Die Reformpolitik der Bundesregierung hat nach Ansicht von Bundeskanzler Gerhard Schröder ganz wesentlich zu jüngsten Erfolgen der deutschen Industrie beigetragen.

"Die beachtlichen Exporterfolge der deutschen Industrie zeigen, dass unser Land deutlich an Wettbewerbsfähigkeit gewonnen hat. Die Reformen und der entschiedene Modernisierungskurs der Bundesregierung haben daran entscheidenden Anteil", sagte Schröder in Frankfurt am Main laut vorab verbreitetem Redetext zur Eröffnung der Automesse IAA.

Es sei "sicherlich kein Zufall, dass Deutschland als Investitionsstandort immer beliebter wird", erklärte der SPD-Politiker vor mehreren hundert Automanagern. Schröder sagte weiter, es sei "besonders erfreulich", dass seine Arbeitsmarktreformen erste Erfolge zeigten. "Die Zahl der Erwerbstätigen lag im Juli dieses Jahres um mehr als 80.000 Personen höher als im Vorjahr. Im August waren 60 Prozent mehr offene Stellen gemeldet", erklärte er. Insgesamt ziehe die deutsche Konjunktur an, stellte der SPD-Politiker fest.

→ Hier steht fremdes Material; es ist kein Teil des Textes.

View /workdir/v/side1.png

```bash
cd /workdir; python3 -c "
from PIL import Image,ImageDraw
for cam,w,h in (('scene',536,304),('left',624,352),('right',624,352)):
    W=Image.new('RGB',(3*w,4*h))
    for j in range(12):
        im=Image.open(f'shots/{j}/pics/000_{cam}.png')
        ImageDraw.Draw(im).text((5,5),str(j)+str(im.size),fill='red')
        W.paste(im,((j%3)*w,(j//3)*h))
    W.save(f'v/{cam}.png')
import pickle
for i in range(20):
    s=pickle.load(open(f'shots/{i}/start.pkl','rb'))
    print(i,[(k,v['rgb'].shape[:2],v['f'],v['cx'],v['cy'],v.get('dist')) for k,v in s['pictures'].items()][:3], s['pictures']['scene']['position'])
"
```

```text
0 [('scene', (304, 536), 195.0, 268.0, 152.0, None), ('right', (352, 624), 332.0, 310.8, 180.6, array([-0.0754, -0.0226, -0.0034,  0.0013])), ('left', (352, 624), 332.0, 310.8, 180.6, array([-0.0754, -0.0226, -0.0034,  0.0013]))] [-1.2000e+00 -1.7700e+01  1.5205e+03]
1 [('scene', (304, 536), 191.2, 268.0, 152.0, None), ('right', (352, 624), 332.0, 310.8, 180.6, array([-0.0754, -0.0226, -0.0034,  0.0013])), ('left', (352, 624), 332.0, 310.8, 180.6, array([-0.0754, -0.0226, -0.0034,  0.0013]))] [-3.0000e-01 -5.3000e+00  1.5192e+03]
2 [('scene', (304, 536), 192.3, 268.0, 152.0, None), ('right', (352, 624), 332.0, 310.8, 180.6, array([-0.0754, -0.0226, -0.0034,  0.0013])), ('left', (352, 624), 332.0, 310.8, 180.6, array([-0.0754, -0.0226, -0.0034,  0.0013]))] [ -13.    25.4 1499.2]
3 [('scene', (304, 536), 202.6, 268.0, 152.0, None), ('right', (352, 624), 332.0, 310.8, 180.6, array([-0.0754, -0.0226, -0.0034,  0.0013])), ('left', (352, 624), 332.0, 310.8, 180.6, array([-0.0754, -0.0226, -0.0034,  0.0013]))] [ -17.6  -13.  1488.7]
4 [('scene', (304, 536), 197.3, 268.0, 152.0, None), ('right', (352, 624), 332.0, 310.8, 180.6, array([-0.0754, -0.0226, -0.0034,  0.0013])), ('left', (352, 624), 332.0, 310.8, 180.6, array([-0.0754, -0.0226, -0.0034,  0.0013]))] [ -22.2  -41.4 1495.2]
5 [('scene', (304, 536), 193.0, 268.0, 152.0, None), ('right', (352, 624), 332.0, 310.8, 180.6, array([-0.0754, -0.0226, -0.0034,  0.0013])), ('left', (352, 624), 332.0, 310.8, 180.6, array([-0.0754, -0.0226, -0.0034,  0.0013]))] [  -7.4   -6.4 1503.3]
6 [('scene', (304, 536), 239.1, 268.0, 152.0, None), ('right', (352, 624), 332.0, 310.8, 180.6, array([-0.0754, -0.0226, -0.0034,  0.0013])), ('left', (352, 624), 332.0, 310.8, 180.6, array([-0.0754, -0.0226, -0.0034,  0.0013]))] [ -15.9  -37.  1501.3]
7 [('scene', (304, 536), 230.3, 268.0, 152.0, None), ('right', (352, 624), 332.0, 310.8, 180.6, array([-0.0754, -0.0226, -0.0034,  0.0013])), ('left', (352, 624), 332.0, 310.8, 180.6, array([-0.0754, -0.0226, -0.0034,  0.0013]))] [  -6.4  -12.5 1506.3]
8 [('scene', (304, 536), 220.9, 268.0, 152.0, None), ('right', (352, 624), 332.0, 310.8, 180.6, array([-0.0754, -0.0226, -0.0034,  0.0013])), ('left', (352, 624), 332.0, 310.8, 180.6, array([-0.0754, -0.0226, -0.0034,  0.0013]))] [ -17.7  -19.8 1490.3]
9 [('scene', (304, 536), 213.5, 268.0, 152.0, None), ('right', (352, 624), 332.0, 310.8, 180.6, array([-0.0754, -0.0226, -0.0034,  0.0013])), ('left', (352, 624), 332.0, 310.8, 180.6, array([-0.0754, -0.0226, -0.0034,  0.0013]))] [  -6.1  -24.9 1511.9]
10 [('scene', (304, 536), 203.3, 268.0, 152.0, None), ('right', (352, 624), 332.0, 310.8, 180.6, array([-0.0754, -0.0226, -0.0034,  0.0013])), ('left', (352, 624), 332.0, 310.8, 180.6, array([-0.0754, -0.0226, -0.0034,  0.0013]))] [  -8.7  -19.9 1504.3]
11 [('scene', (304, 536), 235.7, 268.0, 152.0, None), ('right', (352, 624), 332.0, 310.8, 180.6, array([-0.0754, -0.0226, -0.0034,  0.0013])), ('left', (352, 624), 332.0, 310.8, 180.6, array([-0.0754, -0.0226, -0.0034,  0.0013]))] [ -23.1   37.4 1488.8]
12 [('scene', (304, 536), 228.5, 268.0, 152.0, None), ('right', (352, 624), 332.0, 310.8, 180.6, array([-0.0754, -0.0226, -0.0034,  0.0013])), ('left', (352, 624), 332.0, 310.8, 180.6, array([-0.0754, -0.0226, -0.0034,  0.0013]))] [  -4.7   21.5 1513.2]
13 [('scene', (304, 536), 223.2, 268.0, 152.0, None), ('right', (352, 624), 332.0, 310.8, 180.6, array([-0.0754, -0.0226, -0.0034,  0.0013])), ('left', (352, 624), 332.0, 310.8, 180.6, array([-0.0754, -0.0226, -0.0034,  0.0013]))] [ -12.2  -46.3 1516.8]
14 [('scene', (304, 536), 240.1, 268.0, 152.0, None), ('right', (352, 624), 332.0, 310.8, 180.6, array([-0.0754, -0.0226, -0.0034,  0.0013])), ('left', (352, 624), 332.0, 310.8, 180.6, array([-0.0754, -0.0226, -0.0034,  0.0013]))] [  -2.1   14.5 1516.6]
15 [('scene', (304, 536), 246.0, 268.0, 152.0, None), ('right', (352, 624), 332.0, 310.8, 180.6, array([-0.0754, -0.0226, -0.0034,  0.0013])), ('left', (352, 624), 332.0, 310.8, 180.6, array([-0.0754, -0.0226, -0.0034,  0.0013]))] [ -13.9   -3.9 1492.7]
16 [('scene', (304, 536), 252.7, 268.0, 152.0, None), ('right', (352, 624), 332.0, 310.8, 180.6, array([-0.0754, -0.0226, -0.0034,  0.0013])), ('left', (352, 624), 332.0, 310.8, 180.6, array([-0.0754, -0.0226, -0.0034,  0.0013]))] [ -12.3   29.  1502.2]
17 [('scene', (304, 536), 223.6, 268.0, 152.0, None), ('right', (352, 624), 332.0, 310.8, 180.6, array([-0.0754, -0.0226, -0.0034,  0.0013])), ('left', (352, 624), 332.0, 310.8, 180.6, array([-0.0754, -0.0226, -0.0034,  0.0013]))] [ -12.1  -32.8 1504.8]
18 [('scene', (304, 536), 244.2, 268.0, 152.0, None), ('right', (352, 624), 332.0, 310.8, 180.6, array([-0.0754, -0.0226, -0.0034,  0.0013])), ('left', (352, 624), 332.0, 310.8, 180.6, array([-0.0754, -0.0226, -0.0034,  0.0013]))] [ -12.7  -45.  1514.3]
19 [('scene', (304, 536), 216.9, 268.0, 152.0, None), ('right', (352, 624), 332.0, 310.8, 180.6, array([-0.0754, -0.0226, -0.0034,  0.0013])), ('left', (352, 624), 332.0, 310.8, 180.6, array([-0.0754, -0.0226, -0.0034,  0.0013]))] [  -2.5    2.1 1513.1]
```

Schröder betonte in diesem Zusammenhang auch die Rolle der deutschen Autoindustrie. "Die Automobilwirtschaft ist und bleibt eine Schlüsselindustrie in Deutschland", sagte er und betonte, dass jeder siebte Job vom Auto abhänge.

Schröder begeistert von Autoindustrie

Der Bundeskanzler zeigte sich beeindruckt von den Erfolgen der Branche: "Die Auftragszahlen steigen ebenso wie die Neuzulassungen. Der Export ist nach dem Rekord des vergangenen Jahres weiter im Aufwärtstrend. Und dies trotz des Vordringens neuer Wettbewerber gerade auch aus Asien, die mit ihren Produkten immer stärker auf die Weltmärkte drängen." Das mache deutlich, dass Deutschland "Gewinner der Globalisierung" sei.

Rund 70 Prozent der in Deutschland produzierten Fahrzeuge gehen laut Schröder ins Ausland. Das schaffe neue Arbeitsplätze. In seiner Regierungszeit sei die Zahl der Jobs in der Branche "um mehr als 65.000 auf heute rund 780.000 Beschäftigte gestiegen".